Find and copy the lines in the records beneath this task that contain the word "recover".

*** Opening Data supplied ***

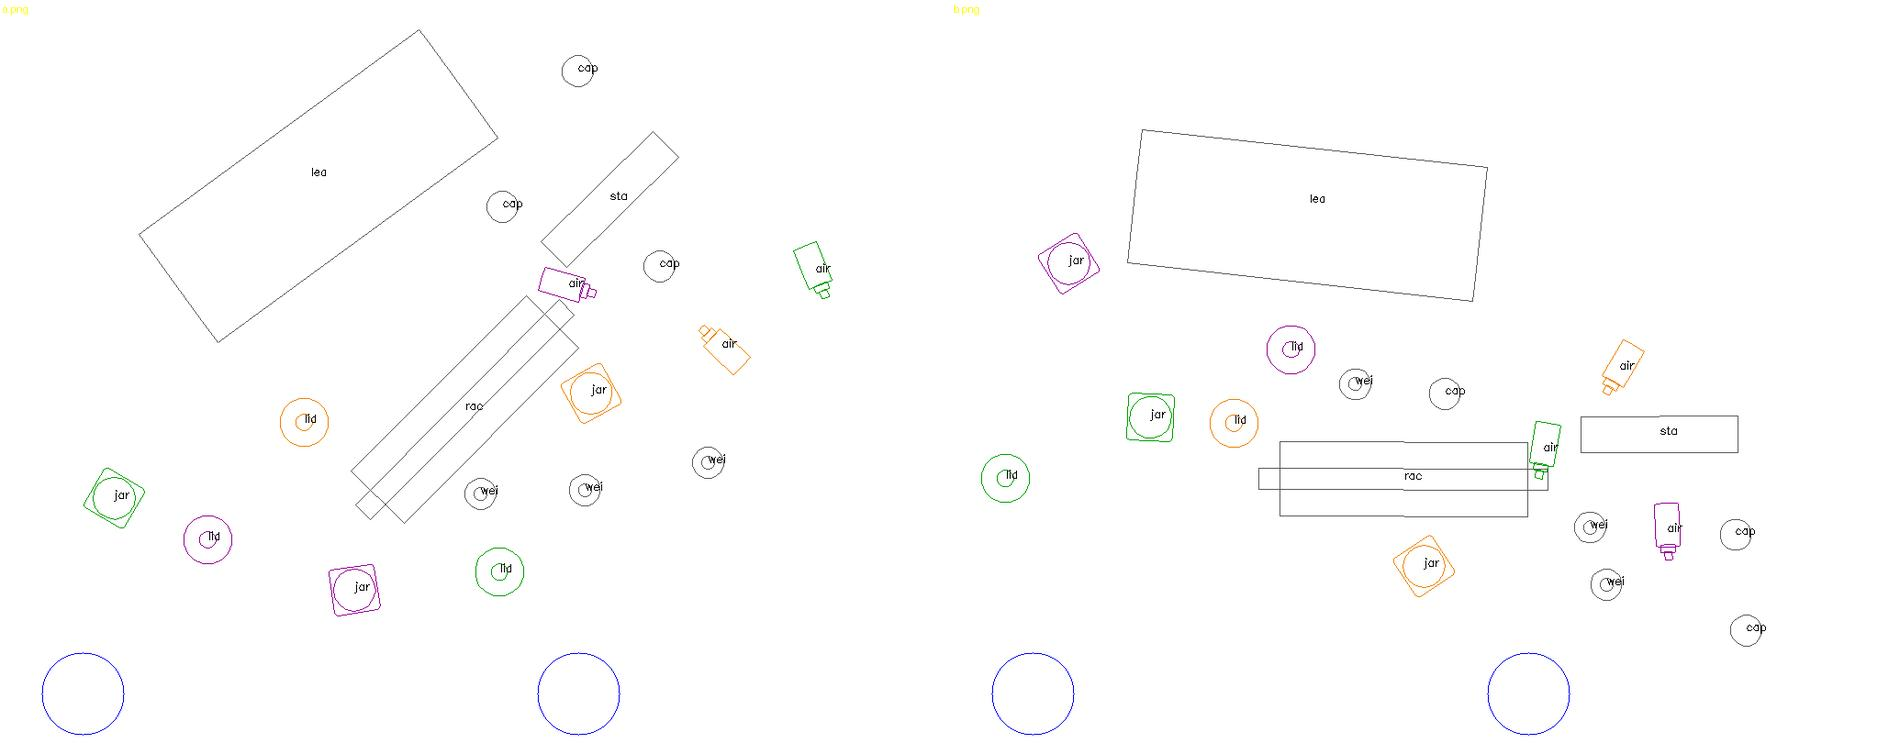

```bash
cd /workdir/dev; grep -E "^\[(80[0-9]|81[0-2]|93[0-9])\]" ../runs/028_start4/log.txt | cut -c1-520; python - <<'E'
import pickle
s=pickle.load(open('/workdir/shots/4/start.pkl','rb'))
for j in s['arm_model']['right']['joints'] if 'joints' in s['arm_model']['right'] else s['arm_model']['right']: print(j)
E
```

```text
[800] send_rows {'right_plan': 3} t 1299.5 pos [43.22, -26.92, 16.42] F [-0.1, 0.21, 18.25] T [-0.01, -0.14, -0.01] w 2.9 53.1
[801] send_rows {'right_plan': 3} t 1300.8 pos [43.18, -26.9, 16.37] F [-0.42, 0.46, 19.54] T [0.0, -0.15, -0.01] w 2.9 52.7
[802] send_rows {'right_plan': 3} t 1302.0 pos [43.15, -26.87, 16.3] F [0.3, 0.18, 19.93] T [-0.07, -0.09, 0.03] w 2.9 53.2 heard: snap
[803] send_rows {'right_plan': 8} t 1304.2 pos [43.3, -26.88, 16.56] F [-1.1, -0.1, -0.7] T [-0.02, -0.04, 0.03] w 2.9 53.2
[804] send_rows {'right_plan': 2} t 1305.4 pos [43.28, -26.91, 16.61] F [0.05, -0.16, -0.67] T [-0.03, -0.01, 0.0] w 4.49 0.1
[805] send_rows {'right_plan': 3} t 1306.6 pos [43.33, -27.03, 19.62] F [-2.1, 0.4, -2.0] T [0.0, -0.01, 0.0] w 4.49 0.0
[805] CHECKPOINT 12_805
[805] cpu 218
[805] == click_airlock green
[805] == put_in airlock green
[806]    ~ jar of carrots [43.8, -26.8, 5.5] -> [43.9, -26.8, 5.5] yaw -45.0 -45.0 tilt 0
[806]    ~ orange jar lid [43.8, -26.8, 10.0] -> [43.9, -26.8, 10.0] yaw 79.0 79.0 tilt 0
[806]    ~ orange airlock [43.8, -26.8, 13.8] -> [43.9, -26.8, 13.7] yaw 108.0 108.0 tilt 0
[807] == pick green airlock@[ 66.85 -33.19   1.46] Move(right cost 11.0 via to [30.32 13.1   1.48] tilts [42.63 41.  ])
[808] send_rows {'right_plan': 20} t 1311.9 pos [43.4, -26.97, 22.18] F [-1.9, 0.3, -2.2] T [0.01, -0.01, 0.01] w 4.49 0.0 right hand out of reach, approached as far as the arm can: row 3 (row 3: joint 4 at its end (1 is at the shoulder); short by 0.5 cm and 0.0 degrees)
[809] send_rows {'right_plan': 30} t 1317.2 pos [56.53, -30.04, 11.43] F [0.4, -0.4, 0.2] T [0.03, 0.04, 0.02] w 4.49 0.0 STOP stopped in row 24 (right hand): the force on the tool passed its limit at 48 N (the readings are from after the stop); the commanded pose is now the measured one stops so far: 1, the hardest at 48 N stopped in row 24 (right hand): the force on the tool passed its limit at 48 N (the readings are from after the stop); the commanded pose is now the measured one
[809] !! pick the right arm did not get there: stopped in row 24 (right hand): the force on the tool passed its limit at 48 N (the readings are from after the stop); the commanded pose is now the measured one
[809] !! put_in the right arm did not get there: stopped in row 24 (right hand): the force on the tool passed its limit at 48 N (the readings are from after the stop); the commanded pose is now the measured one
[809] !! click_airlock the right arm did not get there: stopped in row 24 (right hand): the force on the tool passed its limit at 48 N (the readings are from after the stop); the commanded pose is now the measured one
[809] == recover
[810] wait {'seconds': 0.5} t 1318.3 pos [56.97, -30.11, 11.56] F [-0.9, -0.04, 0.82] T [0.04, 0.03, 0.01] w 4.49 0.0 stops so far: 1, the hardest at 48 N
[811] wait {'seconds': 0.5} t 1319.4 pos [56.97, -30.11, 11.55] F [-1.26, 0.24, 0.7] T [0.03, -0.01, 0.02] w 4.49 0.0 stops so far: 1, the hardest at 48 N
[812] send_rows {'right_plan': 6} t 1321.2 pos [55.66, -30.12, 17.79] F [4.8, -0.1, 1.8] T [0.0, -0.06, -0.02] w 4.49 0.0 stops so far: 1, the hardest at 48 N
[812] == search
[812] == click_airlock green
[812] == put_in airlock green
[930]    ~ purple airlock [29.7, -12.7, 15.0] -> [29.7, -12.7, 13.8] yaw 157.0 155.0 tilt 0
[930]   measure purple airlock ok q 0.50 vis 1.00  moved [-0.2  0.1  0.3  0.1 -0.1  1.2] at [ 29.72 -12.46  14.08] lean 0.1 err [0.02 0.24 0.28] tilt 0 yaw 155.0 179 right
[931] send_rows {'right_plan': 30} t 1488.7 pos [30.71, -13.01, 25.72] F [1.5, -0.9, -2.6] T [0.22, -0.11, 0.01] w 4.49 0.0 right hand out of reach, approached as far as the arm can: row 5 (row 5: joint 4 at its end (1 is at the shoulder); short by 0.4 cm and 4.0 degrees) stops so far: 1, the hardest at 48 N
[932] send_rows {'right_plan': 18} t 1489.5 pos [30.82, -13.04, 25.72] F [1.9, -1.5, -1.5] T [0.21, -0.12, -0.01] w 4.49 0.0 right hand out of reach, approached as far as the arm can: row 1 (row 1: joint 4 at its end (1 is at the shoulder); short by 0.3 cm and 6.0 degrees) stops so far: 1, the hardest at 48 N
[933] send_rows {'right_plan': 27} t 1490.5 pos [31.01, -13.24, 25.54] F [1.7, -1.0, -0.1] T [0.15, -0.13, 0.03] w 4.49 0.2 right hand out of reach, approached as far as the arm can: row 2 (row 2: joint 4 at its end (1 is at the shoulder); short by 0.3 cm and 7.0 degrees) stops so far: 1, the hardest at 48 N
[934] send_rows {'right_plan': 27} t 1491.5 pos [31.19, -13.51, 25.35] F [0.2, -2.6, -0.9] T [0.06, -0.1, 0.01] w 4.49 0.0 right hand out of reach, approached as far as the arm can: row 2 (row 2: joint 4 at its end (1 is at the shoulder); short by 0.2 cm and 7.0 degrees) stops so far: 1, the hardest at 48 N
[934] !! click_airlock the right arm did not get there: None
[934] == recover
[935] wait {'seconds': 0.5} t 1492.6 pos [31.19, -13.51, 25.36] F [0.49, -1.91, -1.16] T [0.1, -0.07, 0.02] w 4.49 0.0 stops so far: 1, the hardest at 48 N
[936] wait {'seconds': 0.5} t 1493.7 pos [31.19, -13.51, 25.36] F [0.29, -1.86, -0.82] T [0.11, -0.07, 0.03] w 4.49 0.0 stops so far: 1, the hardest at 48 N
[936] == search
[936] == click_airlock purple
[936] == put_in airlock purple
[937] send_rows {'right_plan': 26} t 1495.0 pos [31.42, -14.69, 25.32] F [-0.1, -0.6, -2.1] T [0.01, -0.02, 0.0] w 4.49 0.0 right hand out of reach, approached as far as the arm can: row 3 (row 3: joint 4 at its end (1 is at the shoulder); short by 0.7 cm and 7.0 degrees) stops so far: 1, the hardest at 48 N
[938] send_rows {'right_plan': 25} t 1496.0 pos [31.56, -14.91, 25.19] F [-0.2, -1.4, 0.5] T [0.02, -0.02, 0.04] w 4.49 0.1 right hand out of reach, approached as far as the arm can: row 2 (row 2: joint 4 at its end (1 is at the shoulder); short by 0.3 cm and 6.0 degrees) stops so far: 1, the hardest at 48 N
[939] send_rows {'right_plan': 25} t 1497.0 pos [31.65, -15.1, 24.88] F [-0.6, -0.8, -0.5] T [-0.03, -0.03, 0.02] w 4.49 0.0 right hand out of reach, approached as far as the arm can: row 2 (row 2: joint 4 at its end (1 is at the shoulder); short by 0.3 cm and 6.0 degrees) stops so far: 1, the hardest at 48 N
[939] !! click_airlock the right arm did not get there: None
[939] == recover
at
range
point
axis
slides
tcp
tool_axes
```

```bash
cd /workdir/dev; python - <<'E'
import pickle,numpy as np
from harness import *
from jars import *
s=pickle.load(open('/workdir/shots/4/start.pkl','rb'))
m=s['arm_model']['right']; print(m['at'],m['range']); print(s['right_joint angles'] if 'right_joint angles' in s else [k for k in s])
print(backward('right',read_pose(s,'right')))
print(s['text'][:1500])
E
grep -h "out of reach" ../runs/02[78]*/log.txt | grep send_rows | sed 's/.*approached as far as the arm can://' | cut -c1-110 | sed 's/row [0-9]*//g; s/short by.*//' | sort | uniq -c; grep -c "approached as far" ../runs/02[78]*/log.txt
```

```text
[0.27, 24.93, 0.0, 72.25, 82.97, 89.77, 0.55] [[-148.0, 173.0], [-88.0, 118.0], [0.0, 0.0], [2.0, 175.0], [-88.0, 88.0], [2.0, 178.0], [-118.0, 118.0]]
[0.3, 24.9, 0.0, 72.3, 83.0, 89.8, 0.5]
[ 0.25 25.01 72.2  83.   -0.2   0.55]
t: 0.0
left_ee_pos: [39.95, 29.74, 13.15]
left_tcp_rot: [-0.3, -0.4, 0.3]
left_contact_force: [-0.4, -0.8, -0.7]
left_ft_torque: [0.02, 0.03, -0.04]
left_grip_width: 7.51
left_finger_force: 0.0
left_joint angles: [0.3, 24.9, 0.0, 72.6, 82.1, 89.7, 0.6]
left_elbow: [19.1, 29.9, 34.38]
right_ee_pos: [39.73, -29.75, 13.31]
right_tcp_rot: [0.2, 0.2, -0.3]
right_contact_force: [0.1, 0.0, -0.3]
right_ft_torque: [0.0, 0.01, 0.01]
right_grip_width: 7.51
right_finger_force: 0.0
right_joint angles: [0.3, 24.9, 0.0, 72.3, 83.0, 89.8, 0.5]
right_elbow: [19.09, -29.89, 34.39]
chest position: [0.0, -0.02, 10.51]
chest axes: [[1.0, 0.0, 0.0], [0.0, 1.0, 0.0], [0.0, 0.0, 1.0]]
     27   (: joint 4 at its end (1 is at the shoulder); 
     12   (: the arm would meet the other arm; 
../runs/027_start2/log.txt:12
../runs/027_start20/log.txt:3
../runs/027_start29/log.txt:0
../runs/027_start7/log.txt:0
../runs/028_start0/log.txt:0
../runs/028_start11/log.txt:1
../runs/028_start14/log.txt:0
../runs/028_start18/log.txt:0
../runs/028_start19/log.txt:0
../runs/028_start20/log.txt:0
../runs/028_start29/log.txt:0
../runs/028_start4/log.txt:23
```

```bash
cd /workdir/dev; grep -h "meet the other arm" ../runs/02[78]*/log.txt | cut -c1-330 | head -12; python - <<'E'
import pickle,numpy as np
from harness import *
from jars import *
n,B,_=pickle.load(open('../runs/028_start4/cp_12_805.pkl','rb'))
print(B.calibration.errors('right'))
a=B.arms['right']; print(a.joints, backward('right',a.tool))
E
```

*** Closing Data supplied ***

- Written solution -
[809] == recover
[934] == recover
[939] == recover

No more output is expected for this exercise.